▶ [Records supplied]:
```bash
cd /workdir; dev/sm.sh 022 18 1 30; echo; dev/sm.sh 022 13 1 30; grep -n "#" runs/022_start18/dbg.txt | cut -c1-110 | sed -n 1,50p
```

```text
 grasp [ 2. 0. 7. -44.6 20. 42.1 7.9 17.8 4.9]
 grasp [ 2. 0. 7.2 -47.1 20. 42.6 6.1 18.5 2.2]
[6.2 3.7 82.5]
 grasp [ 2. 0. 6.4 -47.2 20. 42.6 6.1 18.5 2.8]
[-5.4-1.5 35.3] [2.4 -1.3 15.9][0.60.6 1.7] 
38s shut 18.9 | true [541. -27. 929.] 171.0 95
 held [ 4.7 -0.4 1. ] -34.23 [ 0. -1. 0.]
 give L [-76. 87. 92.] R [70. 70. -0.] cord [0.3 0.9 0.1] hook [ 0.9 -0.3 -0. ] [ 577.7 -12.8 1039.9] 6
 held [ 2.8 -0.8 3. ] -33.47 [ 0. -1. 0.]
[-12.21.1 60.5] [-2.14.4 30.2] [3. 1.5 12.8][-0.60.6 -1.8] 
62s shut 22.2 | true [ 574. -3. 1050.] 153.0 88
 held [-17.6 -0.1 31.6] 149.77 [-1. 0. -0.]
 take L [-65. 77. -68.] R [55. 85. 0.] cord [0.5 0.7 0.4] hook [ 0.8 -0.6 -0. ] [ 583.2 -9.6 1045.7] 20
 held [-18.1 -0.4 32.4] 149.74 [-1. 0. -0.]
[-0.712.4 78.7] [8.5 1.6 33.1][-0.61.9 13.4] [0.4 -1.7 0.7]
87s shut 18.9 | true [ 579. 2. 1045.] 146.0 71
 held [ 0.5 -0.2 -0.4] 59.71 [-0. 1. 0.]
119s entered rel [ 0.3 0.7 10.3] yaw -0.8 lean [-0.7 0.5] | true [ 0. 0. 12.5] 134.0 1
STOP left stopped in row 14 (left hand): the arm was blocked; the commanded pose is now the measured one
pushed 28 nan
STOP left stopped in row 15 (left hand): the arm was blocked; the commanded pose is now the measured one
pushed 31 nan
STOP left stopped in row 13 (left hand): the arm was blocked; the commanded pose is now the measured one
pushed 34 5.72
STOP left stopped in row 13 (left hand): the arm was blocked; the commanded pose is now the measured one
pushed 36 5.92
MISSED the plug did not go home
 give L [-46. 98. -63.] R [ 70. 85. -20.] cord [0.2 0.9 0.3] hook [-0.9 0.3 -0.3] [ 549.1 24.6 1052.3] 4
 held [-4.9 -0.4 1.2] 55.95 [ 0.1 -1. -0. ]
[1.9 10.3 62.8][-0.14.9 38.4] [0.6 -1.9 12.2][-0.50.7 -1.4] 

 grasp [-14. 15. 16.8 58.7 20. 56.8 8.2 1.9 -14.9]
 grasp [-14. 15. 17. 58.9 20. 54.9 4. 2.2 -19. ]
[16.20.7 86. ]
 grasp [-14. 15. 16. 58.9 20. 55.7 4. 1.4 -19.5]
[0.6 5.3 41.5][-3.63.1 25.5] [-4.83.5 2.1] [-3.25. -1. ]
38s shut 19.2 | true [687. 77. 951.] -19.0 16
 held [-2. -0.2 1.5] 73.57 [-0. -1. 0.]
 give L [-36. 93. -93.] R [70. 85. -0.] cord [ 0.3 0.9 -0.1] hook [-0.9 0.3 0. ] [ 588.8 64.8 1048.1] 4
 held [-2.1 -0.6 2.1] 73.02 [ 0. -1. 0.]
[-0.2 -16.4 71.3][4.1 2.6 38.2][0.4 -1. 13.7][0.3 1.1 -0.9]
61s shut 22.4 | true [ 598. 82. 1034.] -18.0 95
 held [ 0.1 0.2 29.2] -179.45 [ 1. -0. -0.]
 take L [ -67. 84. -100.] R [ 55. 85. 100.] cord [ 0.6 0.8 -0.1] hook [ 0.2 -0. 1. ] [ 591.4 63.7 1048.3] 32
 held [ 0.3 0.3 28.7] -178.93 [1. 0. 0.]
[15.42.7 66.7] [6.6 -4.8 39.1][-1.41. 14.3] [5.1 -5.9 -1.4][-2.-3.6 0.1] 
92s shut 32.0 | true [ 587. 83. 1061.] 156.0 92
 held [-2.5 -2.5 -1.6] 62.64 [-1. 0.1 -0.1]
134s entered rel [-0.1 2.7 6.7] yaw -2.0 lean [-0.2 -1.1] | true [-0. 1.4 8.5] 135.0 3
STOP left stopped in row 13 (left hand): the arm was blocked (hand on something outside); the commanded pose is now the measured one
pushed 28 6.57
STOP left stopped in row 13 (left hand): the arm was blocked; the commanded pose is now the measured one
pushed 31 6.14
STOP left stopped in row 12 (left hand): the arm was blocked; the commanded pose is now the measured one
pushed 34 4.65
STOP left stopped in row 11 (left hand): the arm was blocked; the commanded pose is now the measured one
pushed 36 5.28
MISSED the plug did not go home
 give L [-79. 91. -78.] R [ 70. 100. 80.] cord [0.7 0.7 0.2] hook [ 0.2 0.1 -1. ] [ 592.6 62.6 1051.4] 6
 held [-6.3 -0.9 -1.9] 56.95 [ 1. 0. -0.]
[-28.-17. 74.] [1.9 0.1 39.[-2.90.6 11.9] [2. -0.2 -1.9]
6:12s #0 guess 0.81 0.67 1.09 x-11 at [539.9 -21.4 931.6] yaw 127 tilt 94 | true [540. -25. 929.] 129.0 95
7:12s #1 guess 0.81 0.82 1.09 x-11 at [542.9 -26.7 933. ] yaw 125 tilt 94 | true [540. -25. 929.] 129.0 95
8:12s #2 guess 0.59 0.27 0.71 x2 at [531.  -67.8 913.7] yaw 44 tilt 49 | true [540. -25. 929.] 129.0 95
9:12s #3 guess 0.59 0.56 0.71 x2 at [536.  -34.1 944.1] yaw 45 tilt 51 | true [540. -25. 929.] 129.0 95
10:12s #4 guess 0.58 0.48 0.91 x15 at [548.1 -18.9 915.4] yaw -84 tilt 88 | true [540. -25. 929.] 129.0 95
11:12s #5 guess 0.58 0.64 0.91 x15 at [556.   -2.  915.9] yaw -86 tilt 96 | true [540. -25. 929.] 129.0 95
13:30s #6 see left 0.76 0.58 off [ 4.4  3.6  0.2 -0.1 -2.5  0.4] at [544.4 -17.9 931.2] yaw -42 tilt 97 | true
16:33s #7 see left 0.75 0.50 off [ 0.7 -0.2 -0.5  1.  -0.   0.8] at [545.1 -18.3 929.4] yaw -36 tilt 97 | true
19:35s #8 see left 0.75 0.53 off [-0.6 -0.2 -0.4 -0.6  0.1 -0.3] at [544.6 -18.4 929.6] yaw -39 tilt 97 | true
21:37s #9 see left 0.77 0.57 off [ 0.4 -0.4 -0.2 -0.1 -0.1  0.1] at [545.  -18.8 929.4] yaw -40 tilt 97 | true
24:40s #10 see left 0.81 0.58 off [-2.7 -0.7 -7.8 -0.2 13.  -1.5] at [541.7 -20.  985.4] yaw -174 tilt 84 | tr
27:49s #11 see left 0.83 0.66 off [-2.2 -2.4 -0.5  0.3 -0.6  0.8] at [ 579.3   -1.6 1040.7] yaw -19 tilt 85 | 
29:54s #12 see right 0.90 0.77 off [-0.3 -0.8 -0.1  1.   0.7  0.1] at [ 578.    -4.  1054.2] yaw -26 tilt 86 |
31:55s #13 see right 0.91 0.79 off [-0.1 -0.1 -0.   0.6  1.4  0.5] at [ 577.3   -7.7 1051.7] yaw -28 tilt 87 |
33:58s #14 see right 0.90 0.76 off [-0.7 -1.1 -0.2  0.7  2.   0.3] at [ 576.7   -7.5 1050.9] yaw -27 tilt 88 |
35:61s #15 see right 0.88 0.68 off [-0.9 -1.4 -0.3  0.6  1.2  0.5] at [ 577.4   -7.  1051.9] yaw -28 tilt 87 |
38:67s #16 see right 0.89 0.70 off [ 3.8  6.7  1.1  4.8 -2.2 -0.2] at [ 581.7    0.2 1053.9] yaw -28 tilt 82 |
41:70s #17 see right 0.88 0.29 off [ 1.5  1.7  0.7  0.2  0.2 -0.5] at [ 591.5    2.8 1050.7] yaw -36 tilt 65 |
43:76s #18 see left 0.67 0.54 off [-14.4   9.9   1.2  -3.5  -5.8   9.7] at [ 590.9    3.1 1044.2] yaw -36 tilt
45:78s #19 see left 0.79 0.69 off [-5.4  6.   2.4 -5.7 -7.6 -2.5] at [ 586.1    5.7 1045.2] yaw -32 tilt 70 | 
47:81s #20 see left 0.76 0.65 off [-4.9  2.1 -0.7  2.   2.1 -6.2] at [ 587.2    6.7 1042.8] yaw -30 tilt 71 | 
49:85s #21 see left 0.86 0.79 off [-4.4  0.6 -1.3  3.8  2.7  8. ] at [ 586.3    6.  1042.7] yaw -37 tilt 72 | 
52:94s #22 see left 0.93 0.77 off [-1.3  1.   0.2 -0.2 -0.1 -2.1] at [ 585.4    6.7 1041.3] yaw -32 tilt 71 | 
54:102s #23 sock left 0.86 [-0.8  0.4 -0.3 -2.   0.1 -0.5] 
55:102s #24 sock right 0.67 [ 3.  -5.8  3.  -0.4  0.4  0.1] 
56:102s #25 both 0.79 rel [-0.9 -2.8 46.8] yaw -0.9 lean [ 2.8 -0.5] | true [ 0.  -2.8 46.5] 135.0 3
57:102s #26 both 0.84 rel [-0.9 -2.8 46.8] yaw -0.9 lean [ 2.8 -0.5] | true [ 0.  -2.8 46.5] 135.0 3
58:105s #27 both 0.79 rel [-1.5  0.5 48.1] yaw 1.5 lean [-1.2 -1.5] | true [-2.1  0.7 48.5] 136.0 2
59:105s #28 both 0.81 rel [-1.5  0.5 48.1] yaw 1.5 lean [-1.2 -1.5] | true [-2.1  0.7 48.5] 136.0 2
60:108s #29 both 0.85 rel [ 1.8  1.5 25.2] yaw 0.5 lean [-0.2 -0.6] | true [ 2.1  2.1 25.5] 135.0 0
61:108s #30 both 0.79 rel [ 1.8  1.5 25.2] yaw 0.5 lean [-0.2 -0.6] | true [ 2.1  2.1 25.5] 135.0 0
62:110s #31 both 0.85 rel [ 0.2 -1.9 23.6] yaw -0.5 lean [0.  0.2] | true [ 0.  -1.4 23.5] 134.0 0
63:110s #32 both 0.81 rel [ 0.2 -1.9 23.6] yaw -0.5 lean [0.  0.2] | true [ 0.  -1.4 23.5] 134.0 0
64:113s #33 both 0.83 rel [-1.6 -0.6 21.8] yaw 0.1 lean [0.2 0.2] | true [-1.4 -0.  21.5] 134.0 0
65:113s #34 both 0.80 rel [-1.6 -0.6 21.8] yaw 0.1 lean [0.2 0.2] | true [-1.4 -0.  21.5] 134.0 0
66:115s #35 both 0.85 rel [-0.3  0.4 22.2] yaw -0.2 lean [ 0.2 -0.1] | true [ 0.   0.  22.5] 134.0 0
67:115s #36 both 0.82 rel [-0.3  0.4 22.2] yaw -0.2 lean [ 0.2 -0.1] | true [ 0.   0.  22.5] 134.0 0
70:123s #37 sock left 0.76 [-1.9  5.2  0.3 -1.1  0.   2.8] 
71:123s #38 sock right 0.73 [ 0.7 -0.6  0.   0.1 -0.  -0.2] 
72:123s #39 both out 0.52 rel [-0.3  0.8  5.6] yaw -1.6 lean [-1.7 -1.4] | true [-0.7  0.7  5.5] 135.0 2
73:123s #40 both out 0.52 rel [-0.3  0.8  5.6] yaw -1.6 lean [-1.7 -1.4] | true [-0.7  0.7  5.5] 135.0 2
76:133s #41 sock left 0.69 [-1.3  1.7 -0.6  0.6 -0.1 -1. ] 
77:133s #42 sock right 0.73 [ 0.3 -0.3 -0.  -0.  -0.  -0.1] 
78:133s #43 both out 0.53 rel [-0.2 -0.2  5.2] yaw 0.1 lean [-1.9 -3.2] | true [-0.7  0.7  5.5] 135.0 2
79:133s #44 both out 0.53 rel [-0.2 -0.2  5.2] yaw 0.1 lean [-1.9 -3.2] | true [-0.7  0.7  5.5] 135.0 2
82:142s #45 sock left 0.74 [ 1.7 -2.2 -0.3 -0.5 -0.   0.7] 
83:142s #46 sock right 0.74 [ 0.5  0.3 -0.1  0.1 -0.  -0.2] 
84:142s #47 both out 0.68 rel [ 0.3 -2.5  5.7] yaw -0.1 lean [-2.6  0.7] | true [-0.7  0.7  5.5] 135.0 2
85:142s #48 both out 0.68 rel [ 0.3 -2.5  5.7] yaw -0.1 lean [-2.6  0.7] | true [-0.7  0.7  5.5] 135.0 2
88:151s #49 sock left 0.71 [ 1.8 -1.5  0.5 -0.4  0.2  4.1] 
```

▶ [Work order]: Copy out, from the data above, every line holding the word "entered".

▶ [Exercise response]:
119s entered rel [ 0.3 0.7 10.3] yaw -0.8 lean [-0.7 0.5] | true [ 0. 0. 12.5] 134.0 1
134s entered rel [-0.1 2.7 6.7] yaw -2.0 lean [-0.2 -1.1] | true [-0. 1.4 8.5] 135.0 3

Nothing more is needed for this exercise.